Premiers de cordée, premiers servis
Pas certain que cela suffise à donner l’illusion d’un budget
équilibré ne favorisant pas seulement les hauts revenus et les
entreprises. La suppression de l’impôt de solidarité sur la fortune
(ISF), remplacé par l’impôt sur la fortune immobilière (IFI), ampute le
budget de 3,2 milliards d’euros selon Bercy. Selon l’Observatoire
français des conjonctures économiques, il faudra compter 800 000
millions supplémentaires. Le prélèvement forfaitaire unique sur les
intérêts du capital, fixé à 30 %, favorise lui aussi les plus aisés. Son
coût est estimé à 4 milliards d’euros pour les finances publiques. De
son côté, le taux d’impôt sur les sociétés passe de 33 à 28 %, avant de
descendre à 25 % d’ici 2022. Quant au Crédit d’impôt pour la
compétitivité et l’emploi (CICE) il est confirmé en 2018, malgré son
coût et son inefficacité, en attendant d’être transformé en suppression de cotisations sociales en 2019.

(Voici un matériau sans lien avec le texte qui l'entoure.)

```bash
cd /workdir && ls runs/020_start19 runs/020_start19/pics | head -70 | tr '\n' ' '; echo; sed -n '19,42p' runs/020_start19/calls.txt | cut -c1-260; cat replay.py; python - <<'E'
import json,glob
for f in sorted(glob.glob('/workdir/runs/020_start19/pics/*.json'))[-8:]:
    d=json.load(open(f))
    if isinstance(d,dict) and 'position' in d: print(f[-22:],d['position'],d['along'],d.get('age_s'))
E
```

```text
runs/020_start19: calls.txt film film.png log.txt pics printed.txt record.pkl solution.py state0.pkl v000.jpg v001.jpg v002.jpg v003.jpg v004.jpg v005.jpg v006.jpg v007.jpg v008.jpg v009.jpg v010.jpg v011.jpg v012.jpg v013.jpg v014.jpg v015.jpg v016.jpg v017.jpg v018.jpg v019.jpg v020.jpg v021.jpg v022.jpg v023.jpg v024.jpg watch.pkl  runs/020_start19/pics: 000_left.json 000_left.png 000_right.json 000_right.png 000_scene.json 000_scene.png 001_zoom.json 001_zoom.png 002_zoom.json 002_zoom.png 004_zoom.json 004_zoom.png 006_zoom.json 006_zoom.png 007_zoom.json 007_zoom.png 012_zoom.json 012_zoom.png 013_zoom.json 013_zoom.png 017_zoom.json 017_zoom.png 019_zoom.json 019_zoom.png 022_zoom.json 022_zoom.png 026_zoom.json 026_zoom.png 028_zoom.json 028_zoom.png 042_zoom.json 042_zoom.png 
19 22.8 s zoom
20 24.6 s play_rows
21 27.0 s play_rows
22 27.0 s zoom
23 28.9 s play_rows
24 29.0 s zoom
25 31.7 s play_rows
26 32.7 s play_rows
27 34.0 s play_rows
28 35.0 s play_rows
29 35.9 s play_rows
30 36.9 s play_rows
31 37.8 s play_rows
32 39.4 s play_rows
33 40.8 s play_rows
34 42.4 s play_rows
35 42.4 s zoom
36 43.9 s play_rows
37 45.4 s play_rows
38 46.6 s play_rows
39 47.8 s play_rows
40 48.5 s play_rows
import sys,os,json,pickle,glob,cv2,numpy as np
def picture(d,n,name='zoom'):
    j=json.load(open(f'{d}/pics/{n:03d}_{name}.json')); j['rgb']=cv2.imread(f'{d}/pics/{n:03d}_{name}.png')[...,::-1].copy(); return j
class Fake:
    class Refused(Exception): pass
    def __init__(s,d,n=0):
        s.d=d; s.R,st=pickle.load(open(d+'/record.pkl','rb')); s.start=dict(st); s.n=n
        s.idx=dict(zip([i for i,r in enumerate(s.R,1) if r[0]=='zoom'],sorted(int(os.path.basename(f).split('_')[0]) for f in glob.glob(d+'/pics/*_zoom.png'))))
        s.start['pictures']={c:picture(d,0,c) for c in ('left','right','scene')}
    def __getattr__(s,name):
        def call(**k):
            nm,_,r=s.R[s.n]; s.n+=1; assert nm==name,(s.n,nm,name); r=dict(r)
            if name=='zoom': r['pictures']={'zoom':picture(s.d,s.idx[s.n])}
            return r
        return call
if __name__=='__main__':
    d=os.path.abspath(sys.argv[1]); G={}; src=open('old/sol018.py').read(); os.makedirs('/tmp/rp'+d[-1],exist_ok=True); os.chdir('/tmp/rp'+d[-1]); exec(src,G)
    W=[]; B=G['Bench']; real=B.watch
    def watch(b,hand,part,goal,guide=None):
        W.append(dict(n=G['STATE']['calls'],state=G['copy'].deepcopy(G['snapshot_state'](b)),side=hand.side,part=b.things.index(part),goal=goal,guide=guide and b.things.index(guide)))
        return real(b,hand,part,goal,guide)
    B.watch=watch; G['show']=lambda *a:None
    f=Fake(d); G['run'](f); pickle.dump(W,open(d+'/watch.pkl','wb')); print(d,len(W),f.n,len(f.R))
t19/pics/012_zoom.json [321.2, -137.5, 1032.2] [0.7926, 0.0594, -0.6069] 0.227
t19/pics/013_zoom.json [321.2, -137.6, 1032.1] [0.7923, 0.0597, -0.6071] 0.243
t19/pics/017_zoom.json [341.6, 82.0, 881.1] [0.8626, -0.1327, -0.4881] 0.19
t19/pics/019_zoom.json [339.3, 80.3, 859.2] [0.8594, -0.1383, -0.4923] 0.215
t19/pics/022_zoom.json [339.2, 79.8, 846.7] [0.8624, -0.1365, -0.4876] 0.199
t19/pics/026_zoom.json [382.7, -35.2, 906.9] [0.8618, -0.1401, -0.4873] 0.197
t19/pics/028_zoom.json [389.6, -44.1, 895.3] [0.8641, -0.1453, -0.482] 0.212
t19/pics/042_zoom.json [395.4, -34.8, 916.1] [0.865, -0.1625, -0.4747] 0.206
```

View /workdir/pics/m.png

Pendant ce temps, l’augmentation de la CSG ponctionnera 20 milliards
d’euros pour tous les contribuables. Les quelques mesures présentées
comme étant plus favorables aux classes moyennes et aux salariés, comme
la baisse de la taxe d’habitation ou la suppression d’une partie des
cotisations sociales des salariés, ne compenseront pas le manque à
gagner. Le journal Basta
a chiffré à 53 milliards le bonus aux plus fortunées et à 18,4
milliards la perte pour l’ensemble des ménages, dans le projet de loi de
finances 2018. Un budget pour premiers de cordée.